Джилл громко захлопала в ладоши, и именно в этот момент к ней вошли Мэри и Молли Лу с непременным Бу, трусившим следом за старшей сестрой, словно упитанный дружелюбный щенок за хозяйкой. Тут‑то и началось веселье. На Джилл надели халат, попробовали фрукты, а затем принялись внимательно изучать картины, словно те представляли собой шедевры изобразительного искусства.
– Потрясающая идея закрыть таким образом эту противную стену, – по достоинству оценила Молли Лу замысел миссис Мино. – Я бы, вообще‑то, всю ее сплошь завесила картинками. Ну, как в галерее. Кстати, у меня дома на чердаке лежит целый короб со старыми книгами. Они остались от моей тети, я их часто разглядываю в дождливые дни. Там много картинок. Очень смешных. Вот прямо сейчас сбегаю за ними, и картинки из них мы повесим на твою стену. Или вырежем, например, бумажных кукол.
И Молли Лу унеслась, а за ней поспешил Бу, потому что, теряя сестренку из виду, он всегда становился крайне несчастным.
Картинок в тетиных книжках оказалось действительно много, и девочки просто покатывались от хохота, разглядывая одеяния модниц минувших лет. На стену было повешено изображение впечатляющей процессии, состоящей из шикарных дам в пышных юбках, высоких шляпах и узконосых туфлях без задников. Волосы у всех женщин были припудрены, талии выглядели неправдоподобно узкими, а на их губах застыли вымученные улыбки.
– А вот эта невеста и вправду, по‑моему, восхитительна, – пригляделась к другой картинке Джилл, наслаждаясь тщательно прорисованными деталями старинного платья.

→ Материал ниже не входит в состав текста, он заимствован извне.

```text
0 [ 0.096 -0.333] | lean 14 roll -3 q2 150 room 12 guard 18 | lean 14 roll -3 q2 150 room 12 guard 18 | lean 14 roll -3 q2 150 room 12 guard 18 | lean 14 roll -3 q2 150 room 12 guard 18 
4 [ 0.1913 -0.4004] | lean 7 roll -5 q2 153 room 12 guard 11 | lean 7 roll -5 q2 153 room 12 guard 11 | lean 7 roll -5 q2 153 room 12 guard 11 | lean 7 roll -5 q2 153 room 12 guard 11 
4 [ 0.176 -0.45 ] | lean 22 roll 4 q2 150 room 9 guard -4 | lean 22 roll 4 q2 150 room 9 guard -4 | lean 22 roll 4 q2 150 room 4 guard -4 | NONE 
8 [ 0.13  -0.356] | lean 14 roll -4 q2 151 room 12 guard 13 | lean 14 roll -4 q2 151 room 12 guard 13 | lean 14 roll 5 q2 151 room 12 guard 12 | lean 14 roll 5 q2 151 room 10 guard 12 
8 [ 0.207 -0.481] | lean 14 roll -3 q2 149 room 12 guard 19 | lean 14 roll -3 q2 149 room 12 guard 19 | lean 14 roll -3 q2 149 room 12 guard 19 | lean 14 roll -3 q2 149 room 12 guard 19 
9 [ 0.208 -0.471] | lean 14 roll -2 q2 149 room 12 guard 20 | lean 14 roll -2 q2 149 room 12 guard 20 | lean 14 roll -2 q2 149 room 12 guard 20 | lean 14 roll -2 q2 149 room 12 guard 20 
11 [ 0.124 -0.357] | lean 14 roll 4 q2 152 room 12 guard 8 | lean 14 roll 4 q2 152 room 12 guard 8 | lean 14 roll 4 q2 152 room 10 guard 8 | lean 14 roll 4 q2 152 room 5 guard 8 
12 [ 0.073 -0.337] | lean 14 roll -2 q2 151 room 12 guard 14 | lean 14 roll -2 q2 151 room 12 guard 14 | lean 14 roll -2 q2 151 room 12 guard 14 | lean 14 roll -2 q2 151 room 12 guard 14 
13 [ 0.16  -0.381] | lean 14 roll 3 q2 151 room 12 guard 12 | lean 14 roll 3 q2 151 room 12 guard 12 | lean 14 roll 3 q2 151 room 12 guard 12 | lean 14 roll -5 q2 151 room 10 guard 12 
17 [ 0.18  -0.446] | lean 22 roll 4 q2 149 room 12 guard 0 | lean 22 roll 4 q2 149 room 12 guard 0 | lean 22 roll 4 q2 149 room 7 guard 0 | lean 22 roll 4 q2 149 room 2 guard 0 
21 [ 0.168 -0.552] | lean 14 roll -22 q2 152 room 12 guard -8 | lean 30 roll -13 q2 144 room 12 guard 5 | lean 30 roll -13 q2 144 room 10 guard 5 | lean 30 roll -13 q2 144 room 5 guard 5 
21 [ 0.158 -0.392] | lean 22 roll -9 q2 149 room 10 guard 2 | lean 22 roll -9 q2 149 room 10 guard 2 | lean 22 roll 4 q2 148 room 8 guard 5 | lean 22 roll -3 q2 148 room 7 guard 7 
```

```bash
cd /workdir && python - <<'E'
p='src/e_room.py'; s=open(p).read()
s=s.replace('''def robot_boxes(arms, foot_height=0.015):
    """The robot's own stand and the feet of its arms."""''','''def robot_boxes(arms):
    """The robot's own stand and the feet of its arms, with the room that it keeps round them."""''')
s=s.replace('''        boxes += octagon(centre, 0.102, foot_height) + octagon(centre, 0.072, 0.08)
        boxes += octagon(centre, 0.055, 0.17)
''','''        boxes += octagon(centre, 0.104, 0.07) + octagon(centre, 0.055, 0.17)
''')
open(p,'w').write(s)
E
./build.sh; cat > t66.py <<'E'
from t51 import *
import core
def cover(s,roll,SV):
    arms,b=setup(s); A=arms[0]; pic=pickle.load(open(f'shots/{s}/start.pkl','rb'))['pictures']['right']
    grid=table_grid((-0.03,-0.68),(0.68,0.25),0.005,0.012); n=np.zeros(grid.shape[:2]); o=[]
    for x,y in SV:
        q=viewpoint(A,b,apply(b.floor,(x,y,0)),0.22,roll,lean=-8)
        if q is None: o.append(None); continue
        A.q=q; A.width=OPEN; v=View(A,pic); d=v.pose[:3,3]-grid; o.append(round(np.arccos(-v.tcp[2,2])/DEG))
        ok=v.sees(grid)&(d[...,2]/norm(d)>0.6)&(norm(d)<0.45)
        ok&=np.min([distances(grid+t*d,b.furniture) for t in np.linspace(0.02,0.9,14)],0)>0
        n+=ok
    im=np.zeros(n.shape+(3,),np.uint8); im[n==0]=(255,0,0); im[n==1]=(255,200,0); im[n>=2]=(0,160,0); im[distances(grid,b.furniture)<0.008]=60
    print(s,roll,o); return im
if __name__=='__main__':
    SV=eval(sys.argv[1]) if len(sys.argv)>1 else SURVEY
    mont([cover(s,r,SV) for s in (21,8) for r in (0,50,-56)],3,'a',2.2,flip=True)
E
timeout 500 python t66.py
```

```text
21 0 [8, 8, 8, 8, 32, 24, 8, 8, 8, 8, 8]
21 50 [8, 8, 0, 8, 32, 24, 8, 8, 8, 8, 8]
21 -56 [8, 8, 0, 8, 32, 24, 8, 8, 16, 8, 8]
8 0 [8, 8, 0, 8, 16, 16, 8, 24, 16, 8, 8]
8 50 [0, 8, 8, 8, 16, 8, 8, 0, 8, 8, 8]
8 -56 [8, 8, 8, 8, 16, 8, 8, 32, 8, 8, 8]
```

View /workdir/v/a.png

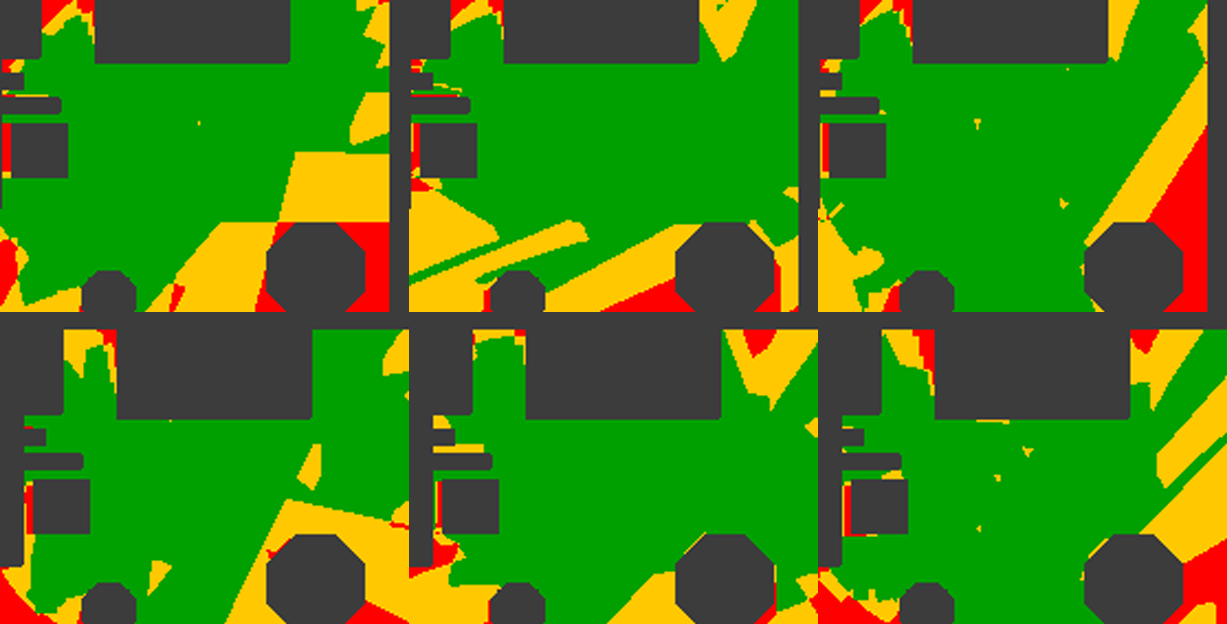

– Нет, мне больше всего слоны нравятся. Все на свете бы отдала, чтобы попасть на такую охоту, – мечтательно произнесла Молли Лу, которая не раз ездила верхом на коровах, ловко управлялась с лошадьми, держала у себя дома целых шесть кошек и не робела при встрече даже с самыми свирепыми собаками.
– А мне больше по душе «Урок танцев». Как это прекрасно! Огромные окна. Золотые стулья. И публика сплошь из высшего света. О, как бы хотелось мне жить во дворце с такими вот родителями, – выдохнула романтичная Мэри, которой в действительности приходилось жить на ферме, что в корне противоречило ее представлениям о прекрасном.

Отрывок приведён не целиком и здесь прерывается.